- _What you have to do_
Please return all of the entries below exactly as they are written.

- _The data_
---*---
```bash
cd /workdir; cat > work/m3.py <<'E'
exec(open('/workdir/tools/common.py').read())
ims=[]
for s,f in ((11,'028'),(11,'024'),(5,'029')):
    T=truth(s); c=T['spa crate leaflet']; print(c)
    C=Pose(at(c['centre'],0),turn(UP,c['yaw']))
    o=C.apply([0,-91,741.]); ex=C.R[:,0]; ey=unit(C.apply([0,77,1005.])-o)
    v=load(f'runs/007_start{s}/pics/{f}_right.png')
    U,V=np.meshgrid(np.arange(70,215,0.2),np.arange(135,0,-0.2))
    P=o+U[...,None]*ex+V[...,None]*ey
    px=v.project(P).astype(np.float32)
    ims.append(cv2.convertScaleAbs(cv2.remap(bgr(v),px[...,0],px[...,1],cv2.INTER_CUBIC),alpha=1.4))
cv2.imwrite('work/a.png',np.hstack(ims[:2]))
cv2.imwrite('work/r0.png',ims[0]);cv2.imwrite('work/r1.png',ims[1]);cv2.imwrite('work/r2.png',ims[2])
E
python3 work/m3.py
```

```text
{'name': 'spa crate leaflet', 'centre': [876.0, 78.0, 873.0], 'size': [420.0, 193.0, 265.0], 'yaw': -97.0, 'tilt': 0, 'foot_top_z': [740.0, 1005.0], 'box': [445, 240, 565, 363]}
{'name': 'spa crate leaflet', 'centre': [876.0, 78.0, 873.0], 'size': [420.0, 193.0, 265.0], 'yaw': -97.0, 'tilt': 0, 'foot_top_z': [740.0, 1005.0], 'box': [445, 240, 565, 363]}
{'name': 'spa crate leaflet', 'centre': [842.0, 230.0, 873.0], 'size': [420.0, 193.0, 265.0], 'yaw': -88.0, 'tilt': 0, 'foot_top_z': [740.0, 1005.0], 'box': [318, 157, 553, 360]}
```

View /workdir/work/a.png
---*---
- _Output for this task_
```bash
cd /workdir; cat > work/m3.py <<'E'
exec(open('/workdir/tools/common.py').read())
ims=[]
for s,f in ((11,'028'),(11,'024'),(5,'029')):
    T=truth(s); c=T['spa crate leaflet']; print(c)
    C=Pose(at(c['centre'],0),turn(UP,c['yaw']))
    o=C.apply([0,-91,741.]); ex=C.R[:,0]; ey=unit(C.apply([0,77,1005.])-o)
    v=load(f'runs/007_start{s}/pics/{f}_right.png')
    U,V=np.meshgrid(np.arange(70,215,0.2),np.arange(135,0,-0.2))
    P=o+U[...,None]*ex+V[...,None]*ey
    px=v.project(P).astype(np.float32)
    ims.append(cv2.convertScaleAbs(cv2.remap(bgr(v),px[...,0],px[...,1],cv2.INTER_CUBIC),alpha=1.4))
cv2.imwrite('work/a.png',np.hstack(ims[:2]))
cv2.imwrite('work/r0.png',ims[0]);cv2.imwrite('work/r1.png',ims[1]);cv2.imwrite('work/r2.png',ims[2])
E
python3 work/m3.py
```

```text
{'name': 'spa crate leaflet', 'centre': [876.0, 78.0, 873.0], 'size': [420.0, 193.0, 265.0], 'yaw': -97.0, 'tilt': 0, 'foot_top_z': [740.0, 1005.0], 'box': [445, 240, 565, 363]}
{'name': 'spa crate leaflet', 'centre': [876.0, 78.0, 873.0], 'size': [420.0, 193.0, 265.0], 'yaw': -97.0, 'tilt': 0, 'foot_top_z': [740.0, 1005.0], 'box': [445, 240, 565, 363]}
{'name': 'spa crate leaflet', 'centre': [842.0, 230.0, 873.0], 'size': [420.0, 193.0, 265.0], 'yaw': -88.0, 'tilt': 0, 'foot_top_z': [740.0, 1005.0], 'box': [318, 157, 553, 360]}
```

View /workdir/work/a.png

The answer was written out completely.